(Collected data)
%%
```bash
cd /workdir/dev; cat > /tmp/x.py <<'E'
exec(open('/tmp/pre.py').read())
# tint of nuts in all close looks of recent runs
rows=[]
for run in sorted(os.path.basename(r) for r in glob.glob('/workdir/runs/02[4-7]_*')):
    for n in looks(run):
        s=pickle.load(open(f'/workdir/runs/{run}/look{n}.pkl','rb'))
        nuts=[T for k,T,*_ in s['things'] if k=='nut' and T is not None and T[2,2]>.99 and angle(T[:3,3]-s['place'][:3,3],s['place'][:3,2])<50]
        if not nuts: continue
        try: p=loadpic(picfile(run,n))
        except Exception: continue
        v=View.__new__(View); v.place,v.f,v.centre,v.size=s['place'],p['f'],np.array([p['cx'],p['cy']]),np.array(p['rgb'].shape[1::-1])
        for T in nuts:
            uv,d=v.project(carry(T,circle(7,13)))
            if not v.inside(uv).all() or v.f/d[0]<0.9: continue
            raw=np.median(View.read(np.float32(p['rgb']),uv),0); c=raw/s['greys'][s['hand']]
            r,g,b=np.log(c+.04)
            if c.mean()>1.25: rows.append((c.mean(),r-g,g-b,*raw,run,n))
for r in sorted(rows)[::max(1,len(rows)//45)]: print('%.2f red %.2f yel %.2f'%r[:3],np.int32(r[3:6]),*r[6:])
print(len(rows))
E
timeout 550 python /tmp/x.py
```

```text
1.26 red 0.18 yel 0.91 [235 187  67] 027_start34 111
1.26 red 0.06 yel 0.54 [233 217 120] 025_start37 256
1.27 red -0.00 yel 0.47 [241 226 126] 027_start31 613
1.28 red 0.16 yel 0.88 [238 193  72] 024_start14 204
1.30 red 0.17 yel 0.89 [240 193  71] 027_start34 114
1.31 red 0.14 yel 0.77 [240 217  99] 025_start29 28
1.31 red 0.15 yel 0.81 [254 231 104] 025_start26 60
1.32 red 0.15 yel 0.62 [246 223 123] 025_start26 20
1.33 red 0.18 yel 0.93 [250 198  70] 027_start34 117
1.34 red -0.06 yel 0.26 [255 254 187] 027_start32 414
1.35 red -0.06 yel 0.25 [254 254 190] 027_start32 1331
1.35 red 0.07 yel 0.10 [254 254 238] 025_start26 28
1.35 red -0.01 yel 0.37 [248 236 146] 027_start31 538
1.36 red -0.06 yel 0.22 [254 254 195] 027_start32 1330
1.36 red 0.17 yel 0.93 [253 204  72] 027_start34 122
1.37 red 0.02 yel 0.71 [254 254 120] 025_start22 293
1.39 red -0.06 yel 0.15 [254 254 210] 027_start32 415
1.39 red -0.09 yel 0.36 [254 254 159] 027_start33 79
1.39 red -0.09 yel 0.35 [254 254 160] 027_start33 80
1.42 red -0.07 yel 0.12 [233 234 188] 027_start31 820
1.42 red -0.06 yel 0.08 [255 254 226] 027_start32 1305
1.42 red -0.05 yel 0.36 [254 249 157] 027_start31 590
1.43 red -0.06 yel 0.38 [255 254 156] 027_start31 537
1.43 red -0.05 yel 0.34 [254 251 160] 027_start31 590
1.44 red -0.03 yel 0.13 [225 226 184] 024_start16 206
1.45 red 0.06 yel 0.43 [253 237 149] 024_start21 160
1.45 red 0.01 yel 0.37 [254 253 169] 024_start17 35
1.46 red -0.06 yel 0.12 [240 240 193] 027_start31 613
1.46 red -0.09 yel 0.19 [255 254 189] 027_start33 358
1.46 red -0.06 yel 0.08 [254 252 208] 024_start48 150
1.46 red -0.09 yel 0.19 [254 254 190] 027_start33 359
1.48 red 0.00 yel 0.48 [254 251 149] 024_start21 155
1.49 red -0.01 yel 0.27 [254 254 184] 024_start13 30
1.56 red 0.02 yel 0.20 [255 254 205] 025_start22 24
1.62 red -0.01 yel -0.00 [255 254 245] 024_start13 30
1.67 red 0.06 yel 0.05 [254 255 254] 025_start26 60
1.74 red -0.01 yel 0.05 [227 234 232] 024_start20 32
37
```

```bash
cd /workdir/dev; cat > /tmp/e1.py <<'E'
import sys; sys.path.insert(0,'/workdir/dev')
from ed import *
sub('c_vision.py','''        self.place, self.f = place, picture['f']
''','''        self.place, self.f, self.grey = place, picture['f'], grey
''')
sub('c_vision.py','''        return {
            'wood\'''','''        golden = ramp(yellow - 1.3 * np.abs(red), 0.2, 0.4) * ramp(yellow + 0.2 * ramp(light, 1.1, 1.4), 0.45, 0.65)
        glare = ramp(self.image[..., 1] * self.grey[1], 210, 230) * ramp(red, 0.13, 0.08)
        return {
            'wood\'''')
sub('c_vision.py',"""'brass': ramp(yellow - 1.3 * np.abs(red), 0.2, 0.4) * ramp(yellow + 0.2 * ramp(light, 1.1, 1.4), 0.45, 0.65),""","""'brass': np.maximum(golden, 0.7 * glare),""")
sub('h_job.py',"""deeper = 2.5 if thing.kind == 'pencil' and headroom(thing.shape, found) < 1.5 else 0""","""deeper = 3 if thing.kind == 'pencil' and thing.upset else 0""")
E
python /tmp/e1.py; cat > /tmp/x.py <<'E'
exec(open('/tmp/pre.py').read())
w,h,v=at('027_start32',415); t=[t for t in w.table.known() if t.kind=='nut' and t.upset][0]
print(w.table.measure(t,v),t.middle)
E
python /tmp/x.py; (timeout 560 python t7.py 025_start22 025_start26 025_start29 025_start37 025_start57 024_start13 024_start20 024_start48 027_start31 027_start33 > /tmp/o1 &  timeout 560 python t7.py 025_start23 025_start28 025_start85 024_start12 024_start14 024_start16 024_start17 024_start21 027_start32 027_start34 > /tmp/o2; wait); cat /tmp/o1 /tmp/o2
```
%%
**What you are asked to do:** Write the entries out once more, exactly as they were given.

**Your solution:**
```bash
cd /workdir/dev; cat > /tmp/x.py <<'E'
exec(open('/tmp/pre.py').read())
# tint of nuts in all close looks of recent runs
rows=[]
for run in sorted(os.path.basename(r) for r in glob.glob('/workdir/runs/02[4-7]_*')):
    for n in looks(run):
        s=pickle.load(open(f'/workdir/runs/{run}/look{n}.pkl','rb'))
        nuts=[T for k,T,*_ in s['things'] if k=='nut' and T is not None and T[2,2]>.99 and angle(T[:3,3]-s['place'][:3,3],s['place'][:3,2])<50]
        if not nuts: continue
        try: p=loadpic(picfile(run,n))
        except Exception: continue
        v=View.__new__(View); v.place,v.f,v.centre,v.size=s['place'],p['f'],np.array([p['cx'],p['cy']]),np.array(p['rgb'].shape[1::-1])
        for T in nuts:
            uv,d=v.project(carry(T,circle(7,13)))
            if not v.inside(uv).all() or v.f/d[0]<0.9: continue
            raw=np.median(View.read(np.float32(p['rgb']),uv),0); c=raw/s['greys'][s['hand']]
            r,g,b=np.log(c+.04)
            if c.mean()>1.25: rows.append((c.mean(),r-g,g-b,*raw,run,n))
for r in sorted(rows)[::max(1,len(rows)//45)]: print('%.2f red %.2f yel %.2f'%r[:3],np.int32(r[3:6]),*r[6:])
print(len(rows))
E
timeout 550 python /tmp/x.py
```

```text
1.26 red 0.18 yel 0.91 [235 187  67] 027_start34 111
1.26 red 0.06 yel 0.54 [233 217 120] 025_start37 256
1.27 red -0.00 yel 0.47 [241 226 126] 027_start31 613
1.28 red 0.16 yel 0.88 [238 193  72] 024_start14 204
1.30 red 0.17 yel 0.89 [240 193  71] 027_start34 114
1.31 red 0.14 yel 0.77 [240 217  99] 025_start29 28
1.31 red 0.15 yel 0.81 [254 231 104] 025_start26 60
1.32 red 0.15 yel 0.62 [246 223 123] 025_start26 20
1.33 red 0.18 yel 0.93 [250 198  70] 027_start34 117
1.34 red -0.06 yel 0.26 [255 254 187] 027_start32 414
1.35 red -0.06 yel 0.25 [254 254 190] 027_start32 1331
1.35 red 0.07 yel 0.10 [254 254 238] 025_start26 28
1.35 red -0.01 yel 0.37 [248 236 146] 027_start31 538
1.36 red -0.06 yel 0.22 [254 254 195] 027_start32 1330
1.36 red 0.17 yel 0.93 [253 204  72] 027_start34 122
1.37 red 0.02 yel 0.71 [254 254 120] 025_start22 293
1.39 red -0.06 yel 0.15 [254 254 210] 027_start32 415
1.39 red -0.09 yel 0.36 [254 254 159] 027_start33 79
1.39 red -0.09 yel 0.35 [254 254 160] 027_start33 80
1.42 red -0.07 yel 0.12 [233 234 188] 027_start31 820
1.42 red -0.06 yel 0.08 [255 254 226] 027_start32 1305
1.42 red -0.05 yel 0.36 [254 249 157] 027_start31 590
1.43 red -0.06 yel 0.38 [255 254 156] 027_start31 537
1.43 red -0.05 yel 0.34 [254 251 160] 027_start31 590
1.44 red -0.03 yel 0.13 [225 226 184] 024_start16 206
1.45 red 0.06 yel 0.43 [253 237 149] 024_start21 160
1.45 red 0.01 yel 0.37 [254 253 169] 024_start17 35
1.46 red -0.06 yel 0.12 [240 240 193] 027_start31 613
1.46 red -0.09 yel 0.19 [255 254 189] 027_start33 358
1.46 red -0.06 yel 0.08 [254 252 208] 024_start48 150
1.46 red -0.09 yel 0.19 [254 254 190] 027_start33 359
1.48 red 0.00 yel 0.48 [254 251 149] 024_start21 155
1.49 red -0.01 yel 0.27 [254 254 184] 024_start13 30
1.56 red 0.02 yel 0.20 [255 254 205] 025_start22 24
1.62 red -0.01 yel -0.00 [255 254 245] 024_start13 30
1.67 red 0.06 yel 0.05 [254 255 254] 025_start26 60
1.74 red -0.01 yel 0.05 [227 234 232] 024_start20 32
37
```

```bash
cd /workdir/dev; cat > /tmp/e1.py <<'E'
import sys; sys.path.insert(0,'/workdir/dev')
from ed import *
sub('c_vision.py','''        self.place, self.f = place, picture['f']
''','''        self.place, self.f, self.grey = place, picture['f'], grey
''')
sub('c_vision.py','''        return {
            'wood\'''','''        golden = ramp(yellow - 1.3 * np.abs(red), 0.2, 0.4) * ramp(yellow + 0.2 * ramp(light, 1.1, 1.4), 0.45, 0.65)
        glare = ramp(self.image[..., 1] * self.grey[1], 210, 230) * ramp(red, 0.13, 0.08)
        return {
            'wood\'''')
sub('c_vision.py',"""'brass': ramp(yellow - 1.3 * np.abs(red), 0.2, 0.4) * ramp(yellow + 0.2 * ramp(light, 1.1, 1.4), 0.45, 0.65),""","""'brass': np.maximum(golden, 0.7 * glare),""")
sub('h_job.py',"""deeper = 2.5 if thing.kind == 'pencil' and headroom(thing.shape, found) < 1.5 else 0""","""deeper = 3 if thing.kind == 'pencil' and thing.upset else 0""")
E
python /tmp/e1.py; cat > /tmp/x.py <<'E'
exec(open('/tmp/pre.py').read())
w,h,v=at('027_start32',415); t=[t for t in w.table.known() if t.kind=='nut' and t.upset][0]
print(w.table.measure(t,v),t.middle)
E
python /tmp/x.py; (timeout 560 python t7.py 025_start22 025_start26 025_start29 025_start37 025_start57 024_start13 024_start20 024_start48 027_start31 027_start33 > /tmp/o1 &  timeout 560 python t7.py 025_start23 025_start28 025_start85 024_start12 024_start14 024_start16 024_start17 024_start21 027_start32 027_start34 > /tmp/o2; wait); cat /tmp/o1 /tmp/o2
```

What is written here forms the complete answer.